Знаю, Андрей Александрович, что я, между прочим, несколько раз посылая Вам записки с просьбой о деньгах, сам называл каждое исполнение просьбы моей одолжением. Но я был в припадках излишнего самоумаления и смирения от ложной деликатности. Я, н<а>прим<ер>, понимаю Буткова, который готов, получа 10 р. серебр<ом>, считать себя счастливейшим человеком в мире.
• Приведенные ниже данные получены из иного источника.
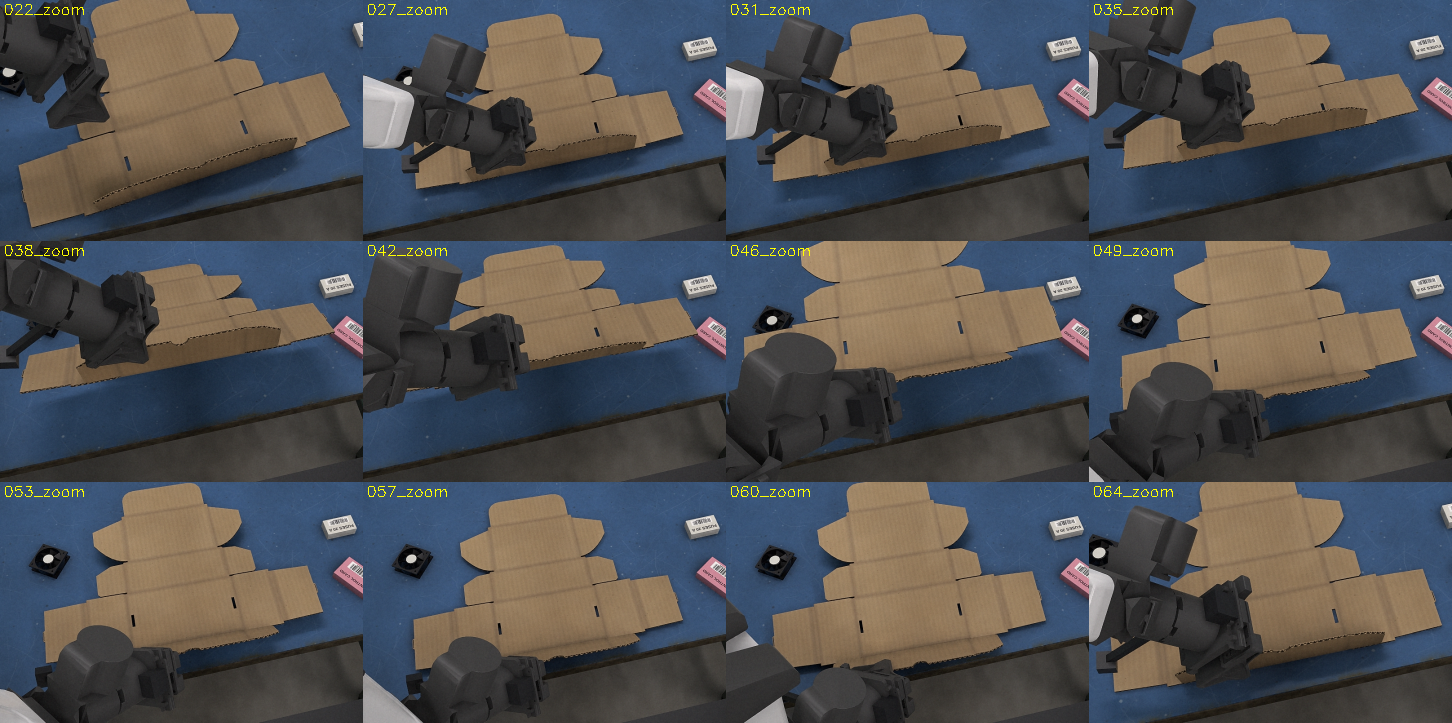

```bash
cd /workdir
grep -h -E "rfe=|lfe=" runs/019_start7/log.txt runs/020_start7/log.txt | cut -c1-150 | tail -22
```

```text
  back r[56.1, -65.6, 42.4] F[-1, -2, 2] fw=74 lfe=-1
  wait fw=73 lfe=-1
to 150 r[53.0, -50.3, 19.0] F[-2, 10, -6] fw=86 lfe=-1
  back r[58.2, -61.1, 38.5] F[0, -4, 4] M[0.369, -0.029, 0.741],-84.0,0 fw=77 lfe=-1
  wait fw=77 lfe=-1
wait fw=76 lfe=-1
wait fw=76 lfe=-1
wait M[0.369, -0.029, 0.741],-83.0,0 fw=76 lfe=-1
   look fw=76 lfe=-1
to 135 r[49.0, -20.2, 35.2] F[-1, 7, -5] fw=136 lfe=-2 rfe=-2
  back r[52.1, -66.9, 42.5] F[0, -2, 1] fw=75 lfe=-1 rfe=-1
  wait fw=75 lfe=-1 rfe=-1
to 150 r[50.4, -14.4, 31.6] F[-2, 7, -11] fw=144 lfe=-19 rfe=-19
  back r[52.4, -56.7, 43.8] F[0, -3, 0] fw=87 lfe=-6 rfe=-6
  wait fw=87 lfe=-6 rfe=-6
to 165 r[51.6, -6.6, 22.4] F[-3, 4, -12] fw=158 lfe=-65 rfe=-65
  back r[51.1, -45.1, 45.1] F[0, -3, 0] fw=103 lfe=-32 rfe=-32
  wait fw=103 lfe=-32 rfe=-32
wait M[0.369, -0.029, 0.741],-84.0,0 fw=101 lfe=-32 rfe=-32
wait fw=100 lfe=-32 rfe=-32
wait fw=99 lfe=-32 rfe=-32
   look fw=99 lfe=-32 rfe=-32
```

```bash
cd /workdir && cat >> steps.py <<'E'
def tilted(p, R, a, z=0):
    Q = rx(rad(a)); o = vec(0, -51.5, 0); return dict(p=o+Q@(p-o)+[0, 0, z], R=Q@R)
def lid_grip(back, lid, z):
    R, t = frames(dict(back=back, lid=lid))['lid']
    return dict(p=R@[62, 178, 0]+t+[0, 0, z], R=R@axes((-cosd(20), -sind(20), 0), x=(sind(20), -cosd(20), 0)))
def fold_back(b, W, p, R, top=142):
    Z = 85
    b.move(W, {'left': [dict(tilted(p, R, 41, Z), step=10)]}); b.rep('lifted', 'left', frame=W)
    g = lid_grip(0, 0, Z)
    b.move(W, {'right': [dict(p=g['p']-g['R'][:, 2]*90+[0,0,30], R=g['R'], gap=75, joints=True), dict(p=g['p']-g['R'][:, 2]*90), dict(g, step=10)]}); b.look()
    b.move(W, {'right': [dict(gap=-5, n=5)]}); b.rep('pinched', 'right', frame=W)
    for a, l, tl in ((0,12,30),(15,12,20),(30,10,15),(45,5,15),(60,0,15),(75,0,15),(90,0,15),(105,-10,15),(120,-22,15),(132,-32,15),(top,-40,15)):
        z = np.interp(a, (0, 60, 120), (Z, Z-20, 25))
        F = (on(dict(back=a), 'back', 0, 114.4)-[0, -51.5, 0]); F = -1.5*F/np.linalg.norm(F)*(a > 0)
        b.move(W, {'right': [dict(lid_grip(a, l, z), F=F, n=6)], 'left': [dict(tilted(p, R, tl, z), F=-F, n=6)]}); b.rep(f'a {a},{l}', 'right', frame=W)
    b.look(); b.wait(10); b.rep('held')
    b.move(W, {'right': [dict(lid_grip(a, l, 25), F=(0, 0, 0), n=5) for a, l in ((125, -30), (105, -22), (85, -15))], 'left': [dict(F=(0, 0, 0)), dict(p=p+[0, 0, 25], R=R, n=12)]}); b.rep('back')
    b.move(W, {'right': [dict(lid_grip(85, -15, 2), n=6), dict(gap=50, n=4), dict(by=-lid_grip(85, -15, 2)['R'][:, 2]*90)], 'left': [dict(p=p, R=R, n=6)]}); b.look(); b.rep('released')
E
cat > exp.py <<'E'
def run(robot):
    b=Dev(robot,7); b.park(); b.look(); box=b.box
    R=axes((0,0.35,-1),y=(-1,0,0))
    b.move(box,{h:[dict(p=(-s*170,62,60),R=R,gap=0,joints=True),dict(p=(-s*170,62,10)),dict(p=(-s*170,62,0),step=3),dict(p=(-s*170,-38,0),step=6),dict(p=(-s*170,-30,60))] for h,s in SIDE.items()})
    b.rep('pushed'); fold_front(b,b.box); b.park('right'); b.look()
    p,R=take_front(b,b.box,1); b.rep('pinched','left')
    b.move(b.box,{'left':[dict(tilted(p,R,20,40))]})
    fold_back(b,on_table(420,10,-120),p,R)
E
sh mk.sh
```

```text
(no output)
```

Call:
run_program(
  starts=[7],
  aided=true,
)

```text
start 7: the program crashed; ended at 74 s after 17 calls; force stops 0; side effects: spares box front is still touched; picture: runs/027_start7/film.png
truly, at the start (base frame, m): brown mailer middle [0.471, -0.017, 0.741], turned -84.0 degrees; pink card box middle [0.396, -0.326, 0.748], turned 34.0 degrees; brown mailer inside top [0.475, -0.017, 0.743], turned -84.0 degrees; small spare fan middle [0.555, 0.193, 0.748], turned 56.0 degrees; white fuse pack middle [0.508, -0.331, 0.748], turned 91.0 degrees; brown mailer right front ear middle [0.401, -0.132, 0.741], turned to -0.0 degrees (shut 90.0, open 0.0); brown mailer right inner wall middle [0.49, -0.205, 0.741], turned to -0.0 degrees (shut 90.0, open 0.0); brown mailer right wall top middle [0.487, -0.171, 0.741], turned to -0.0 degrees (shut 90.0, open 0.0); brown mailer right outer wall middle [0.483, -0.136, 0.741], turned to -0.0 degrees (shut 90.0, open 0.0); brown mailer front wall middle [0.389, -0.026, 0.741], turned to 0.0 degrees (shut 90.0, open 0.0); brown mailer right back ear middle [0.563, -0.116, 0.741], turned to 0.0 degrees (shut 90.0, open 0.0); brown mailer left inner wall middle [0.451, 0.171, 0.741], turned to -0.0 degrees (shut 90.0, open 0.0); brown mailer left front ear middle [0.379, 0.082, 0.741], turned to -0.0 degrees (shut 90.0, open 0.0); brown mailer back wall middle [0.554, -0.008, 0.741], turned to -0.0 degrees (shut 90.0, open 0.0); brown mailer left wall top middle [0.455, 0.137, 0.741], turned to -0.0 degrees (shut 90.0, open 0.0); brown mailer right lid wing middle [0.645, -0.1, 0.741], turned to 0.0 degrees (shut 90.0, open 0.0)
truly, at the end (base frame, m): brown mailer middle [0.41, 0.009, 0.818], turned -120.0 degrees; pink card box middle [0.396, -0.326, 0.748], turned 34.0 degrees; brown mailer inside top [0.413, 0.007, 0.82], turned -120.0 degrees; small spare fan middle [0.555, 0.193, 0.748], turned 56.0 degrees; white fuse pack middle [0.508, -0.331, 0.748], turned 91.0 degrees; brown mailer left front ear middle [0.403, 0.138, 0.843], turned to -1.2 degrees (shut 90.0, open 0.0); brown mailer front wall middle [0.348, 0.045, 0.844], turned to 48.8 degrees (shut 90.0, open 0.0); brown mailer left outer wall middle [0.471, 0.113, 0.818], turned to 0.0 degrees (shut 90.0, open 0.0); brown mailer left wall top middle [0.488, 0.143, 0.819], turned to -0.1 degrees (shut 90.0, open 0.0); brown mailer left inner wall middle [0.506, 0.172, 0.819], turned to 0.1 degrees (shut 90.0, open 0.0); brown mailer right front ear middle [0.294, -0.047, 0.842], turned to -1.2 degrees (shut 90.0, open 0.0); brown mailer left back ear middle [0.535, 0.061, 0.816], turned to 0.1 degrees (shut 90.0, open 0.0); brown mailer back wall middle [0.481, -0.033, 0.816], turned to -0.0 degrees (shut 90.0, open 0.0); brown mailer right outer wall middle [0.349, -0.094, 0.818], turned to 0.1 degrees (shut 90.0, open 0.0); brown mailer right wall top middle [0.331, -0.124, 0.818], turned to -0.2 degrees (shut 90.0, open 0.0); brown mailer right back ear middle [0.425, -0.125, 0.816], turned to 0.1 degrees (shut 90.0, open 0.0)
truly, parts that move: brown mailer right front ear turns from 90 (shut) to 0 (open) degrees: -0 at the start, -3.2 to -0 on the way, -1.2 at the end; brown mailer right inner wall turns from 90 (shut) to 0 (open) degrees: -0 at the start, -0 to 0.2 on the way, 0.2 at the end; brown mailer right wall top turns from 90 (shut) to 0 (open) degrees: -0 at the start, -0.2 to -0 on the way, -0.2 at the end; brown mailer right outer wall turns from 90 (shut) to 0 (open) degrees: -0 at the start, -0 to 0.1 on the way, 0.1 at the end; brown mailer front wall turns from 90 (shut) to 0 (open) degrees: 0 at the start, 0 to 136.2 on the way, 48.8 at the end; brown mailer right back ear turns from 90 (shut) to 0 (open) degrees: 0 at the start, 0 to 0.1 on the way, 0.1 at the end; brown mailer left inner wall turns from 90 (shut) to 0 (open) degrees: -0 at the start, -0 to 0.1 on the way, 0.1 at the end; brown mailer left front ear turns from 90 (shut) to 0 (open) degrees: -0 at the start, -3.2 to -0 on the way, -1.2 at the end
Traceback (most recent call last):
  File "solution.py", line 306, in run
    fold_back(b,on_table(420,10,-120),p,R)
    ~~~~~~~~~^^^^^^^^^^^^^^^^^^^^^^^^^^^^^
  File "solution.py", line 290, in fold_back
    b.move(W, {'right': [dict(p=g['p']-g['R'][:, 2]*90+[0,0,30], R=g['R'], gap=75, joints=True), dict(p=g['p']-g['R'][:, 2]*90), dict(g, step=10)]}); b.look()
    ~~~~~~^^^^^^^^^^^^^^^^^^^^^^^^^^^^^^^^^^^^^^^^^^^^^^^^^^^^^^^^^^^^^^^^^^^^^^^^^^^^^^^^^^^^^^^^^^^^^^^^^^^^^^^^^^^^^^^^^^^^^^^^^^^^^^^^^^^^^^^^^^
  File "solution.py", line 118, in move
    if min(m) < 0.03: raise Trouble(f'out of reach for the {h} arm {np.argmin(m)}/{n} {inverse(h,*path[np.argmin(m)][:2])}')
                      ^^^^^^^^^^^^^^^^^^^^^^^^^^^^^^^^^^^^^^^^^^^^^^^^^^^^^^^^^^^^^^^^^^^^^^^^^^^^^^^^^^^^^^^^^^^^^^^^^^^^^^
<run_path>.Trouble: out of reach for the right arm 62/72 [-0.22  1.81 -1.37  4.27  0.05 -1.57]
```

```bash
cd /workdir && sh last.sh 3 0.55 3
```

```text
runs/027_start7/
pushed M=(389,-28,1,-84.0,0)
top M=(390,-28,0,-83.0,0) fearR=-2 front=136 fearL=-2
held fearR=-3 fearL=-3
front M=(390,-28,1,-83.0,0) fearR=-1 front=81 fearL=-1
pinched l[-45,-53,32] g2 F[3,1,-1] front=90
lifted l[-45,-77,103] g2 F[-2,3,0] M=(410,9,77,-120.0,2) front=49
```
Это минутное, болезненное состояние, и я из него выжил.

Доказательство же, что я был в припадках излишней деликатности, следующее:

1) Чтоб отплатить Вам за одолжение, я несмотря на болезнь мою написал дурную повесть и рискнул своею подписью, которая для меня единственный капитал.

Что я не обработывал достаточно моих произведений и писал к сроку, то есть согрешил против искусства.

Что я не щадил своего здоровья и делал мученические усилия, чтоб расквитаться.

Что я отвергнул предложение Некрасова, который давал мне 75 р. серебр<ом> за Ваш лист с предложением немедленно уплатить Вам весь долг деньгами.

И проч, проч., одним словом, очень много было подвигов, то есть я поступал очень честно.

Но несмотря на всё это, с 1-го января прошлого года сочинения мои чем далее, тем более хвалятся публикою. Это верно, и я это знаю. (1) То есть что же тут было такого, почему они, несмотря на падение мое в 47 году, несмотря на авторитетные нападки Белинского и проч., начали читаться и выходить в люди? Ответ: что, стало быть, есть во мне столько таланту, что можно было преодолеть нищету, рабство, болезнь, азарт критики, торжественно хоронившей меня, и предубеждение публики. Следовательно, если есть во мне талант действительно, то уж нужно им заняться серьезно, не рисковать с ним, отделывать произведения, а не ожесточать против себя своей совести и мучаться раскаянием, и наконец, щадить свое имя, то есть единственный капитал, который есть у меня.

Наконец:

Я очень хорошо знаю, Андрей Александрович, что напечатанная мною в январе 1-ая часть «Неточки Незвановой» произведение хорошее, так хорошее, что «Отечест<венные> записки», конечно, без стыда могут дать ему место. (2) Я знаю, что это произведение серьезное. Говорю, наконец, это не я, а говорят все.

Портить его я не хочу:

И потому, сообразив недавний спор наш, я решаюсь предложить Вам следующее, хотите последовать моему предложению, всё будет очень хорошо. Нет, как Вам угодно. Но я поступаю, как мне будет выгоднее. Я поступаю, наконец, вследствие необходимости и вполне сознавая, что мое предложение в высшей степени умеренное и скромное.

Вот в чем дело:

У нас есть уговор, по которому я получаю 50 р. сереб<ром> каждый месяц — хороший уговор, ибо долг начал вдруг очень быстро уменьшаться с тех пор, как этот договор существует. Установился он на тех основаниях, что я твердо и решительно захотел уплатить Вам долг поскорее.

Я взял minimum для существования, то есть 50 р. сереб<ром>. На эти деньги с нуждою можно жить — но отнюдь не возиться с кредиторами и надобностями, отнюдь не обеспечивать себя от непредвиденных неожиданностей. Одним словом, это только minimum.

С другой стороны:

Так как я теперь пишу (и это возьмите в соображение) не для того, чтоб только тянуть свое существование, то есть не из-за одних денег.